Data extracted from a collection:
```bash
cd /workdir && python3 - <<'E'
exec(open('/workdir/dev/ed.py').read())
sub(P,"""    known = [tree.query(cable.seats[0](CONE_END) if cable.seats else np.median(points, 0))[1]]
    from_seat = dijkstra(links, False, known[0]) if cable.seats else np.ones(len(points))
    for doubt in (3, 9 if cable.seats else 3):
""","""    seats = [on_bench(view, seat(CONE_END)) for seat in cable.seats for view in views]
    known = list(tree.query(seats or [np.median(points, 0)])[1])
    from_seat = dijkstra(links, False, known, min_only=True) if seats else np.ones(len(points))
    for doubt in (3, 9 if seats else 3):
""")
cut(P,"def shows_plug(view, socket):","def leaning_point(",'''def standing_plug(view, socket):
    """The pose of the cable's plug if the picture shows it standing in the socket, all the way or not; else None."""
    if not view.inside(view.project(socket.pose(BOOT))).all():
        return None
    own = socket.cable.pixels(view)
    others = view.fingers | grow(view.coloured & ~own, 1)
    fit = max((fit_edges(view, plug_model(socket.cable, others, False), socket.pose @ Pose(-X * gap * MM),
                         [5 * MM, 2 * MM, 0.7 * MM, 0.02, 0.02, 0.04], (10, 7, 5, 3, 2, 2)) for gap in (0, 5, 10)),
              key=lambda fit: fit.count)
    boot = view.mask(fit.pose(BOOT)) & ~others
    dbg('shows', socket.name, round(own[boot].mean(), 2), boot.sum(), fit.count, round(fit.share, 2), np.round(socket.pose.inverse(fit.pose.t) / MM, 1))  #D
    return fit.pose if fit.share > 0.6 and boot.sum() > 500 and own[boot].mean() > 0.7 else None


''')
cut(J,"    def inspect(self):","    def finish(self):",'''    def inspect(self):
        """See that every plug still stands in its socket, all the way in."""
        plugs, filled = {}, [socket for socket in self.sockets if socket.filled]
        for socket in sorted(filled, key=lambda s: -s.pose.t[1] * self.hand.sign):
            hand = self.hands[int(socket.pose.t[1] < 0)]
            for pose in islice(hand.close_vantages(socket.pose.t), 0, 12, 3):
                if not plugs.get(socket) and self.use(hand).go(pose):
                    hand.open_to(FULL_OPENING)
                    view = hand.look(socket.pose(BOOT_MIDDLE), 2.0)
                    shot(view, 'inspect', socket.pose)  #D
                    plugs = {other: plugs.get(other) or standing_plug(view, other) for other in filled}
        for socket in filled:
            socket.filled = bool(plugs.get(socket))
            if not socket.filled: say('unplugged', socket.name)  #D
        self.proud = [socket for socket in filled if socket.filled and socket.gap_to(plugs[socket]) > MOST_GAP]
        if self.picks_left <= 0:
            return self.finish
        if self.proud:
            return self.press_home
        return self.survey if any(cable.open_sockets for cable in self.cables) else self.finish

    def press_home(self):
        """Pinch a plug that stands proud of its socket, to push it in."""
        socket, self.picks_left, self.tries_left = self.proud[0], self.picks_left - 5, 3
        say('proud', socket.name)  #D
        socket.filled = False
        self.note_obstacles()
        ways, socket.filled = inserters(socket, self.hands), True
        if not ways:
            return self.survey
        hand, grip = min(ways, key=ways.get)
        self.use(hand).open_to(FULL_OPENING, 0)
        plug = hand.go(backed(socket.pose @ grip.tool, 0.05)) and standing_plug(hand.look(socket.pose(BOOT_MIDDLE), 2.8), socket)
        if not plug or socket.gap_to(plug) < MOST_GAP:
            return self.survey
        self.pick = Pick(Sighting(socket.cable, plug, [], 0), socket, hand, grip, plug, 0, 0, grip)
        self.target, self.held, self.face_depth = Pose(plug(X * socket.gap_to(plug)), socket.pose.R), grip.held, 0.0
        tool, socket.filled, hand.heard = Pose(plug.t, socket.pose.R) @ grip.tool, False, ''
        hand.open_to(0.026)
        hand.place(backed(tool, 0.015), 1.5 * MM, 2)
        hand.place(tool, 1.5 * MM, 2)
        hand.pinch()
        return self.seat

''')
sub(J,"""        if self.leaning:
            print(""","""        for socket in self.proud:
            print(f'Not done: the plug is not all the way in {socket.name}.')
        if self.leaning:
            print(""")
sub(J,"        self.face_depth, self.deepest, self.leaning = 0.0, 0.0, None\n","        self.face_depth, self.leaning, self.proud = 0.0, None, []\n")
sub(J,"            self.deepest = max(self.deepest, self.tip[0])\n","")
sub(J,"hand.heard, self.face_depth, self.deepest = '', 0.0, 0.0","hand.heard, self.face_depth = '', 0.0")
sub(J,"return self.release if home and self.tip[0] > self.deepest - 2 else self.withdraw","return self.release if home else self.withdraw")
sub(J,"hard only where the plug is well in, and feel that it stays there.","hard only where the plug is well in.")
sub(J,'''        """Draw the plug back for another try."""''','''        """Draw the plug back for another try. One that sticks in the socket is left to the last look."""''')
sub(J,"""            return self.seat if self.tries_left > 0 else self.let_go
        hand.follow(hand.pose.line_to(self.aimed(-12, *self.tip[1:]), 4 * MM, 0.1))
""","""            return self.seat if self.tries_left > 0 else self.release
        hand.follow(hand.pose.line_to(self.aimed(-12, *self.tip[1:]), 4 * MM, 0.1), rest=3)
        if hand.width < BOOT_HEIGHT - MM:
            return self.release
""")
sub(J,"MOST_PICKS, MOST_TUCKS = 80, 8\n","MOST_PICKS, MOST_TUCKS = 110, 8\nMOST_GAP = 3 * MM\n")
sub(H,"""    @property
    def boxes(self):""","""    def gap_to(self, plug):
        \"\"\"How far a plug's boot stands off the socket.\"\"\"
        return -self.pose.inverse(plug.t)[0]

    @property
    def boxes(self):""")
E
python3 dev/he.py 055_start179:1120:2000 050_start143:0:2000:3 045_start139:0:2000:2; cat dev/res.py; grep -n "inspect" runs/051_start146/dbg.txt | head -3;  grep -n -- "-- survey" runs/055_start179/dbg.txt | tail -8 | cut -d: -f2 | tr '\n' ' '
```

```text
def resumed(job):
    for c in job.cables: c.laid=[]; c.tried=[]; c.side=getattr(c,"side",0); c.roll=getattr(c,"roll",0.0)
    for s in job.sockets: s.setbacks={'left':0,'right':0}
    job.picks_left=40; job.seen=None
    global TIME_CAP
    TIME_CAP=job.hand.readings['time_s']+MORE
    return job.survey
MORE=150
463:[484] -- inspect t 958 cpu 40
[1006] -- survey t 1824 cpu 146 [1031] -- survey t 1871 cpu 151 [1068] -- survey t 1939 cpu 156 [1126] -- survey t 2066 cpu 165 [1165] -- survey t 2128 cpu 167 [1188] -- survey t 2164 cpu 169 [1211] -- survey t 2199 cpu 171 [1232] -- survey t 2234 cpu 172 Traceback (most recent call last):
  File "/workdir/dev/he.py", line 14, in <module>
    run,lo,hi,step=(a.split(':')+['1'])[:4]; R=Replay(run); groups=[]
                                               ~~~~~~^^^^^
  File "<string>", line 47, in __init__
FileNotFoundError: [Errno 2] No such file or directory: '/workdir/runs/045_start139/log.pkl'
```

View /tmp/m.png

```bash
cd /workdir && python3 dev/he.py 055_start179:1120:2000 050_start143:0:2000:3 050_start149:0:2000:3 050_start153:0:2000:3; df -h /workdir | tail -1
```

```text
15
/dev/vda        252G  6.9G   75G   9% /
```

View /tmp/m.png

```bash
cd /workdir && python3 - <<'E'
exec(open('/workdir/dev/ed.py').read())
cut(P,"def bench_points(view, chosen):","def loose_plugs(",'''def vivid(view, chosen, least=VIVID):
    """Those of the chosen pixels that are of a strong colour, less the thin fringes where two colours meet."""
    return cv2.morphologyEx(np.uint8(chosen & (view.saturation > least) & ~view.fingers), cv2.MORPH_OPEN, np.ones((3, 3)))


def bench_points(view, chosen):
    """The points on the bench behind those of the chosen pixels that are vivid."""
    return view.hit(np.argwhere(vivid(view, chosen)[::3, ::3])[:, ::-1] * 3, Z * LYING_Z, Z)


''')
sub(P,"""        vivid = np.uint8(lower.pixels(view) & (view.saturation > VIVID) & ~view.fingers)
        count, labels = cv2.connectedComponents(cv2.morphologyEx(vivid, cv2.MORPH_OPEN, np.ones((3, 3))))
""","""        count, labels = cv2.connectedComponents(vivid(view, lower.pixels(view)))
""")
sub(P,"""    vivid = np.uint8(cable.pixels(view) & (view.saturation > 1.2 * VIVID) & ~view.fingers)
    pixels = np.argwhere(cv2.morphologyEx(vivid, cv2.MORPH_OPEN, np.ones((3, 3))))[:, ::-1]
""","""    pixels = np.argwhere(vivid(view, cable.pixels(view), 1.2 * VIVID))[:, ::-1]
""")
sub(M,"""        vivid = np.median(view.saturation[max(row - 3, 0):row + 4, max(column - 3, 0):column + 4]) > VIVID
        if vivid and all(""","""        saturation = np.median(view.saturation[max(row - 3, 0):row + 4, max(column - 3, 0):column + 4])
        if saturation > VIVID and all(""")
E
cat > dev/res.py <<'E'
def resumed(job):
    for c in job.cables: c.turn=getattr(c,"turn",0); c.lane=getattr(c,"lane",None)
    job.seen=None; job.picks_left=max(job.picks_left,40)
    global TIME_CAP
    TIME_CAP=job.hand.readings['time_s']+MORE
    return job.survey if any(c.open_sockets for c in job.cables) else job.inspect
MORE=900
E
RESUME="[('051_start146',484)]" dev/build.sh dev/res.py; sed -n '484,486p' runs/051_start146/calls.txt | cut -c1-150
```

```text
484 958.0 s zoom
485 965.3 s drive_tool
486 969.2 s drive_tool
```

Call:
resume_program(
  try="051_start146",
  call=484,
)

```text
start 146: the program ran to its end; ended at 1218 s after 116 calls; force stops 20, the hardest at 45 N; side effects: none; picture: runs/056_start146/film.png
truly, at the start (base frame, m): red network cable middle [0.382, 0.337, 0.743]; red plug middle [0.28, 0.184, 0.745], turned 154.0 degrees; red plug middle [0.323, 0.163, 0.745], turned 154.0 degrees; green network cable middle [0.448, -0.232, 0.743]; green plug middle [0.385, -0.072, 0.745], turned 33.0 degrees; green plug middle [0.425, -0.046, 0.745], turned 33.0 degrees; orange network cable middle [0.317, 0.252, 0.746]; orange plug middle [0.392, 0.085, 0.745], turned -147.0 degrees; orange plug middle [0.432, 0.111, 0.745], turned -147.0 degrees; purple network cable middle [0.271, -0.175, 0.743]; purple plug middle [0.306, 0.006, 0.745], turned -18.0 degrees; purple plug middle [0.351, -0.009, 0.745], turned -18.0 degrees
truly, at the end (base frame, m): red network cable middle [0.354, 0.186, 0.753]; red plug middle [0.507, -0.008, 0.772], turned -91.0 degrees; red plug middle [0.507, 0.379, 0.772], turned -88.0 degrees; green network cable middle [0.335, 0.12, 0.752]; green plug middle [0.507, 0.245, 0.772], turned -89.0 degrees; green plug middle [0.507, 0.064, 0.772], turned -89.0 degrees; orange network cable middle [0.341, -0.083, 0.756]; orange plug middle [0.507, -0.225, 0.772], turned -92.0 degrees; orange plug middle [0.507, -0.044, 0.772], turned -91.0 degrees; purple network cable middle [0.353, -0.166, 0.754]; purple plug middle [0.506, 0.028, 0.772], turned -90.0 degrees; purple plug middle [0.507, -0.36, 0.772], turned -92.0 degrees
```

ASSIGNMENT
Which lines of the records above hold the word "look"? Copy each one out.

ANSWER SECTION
                    view = hand.look(socket.pose(BOOT_MIDDLE), 2.0)
        plug = hand.go(backed(socket.pose @ grip.tool, 0.05)) and standing_plug(hand.look(socket.pose(BOOT_MIDDLE), 2.8), socket)
sub(J,'''        """Draw the plug back for another try."""''','''        """Draw the plug back for another try. One that sticks in the socket is left to the last look."""''')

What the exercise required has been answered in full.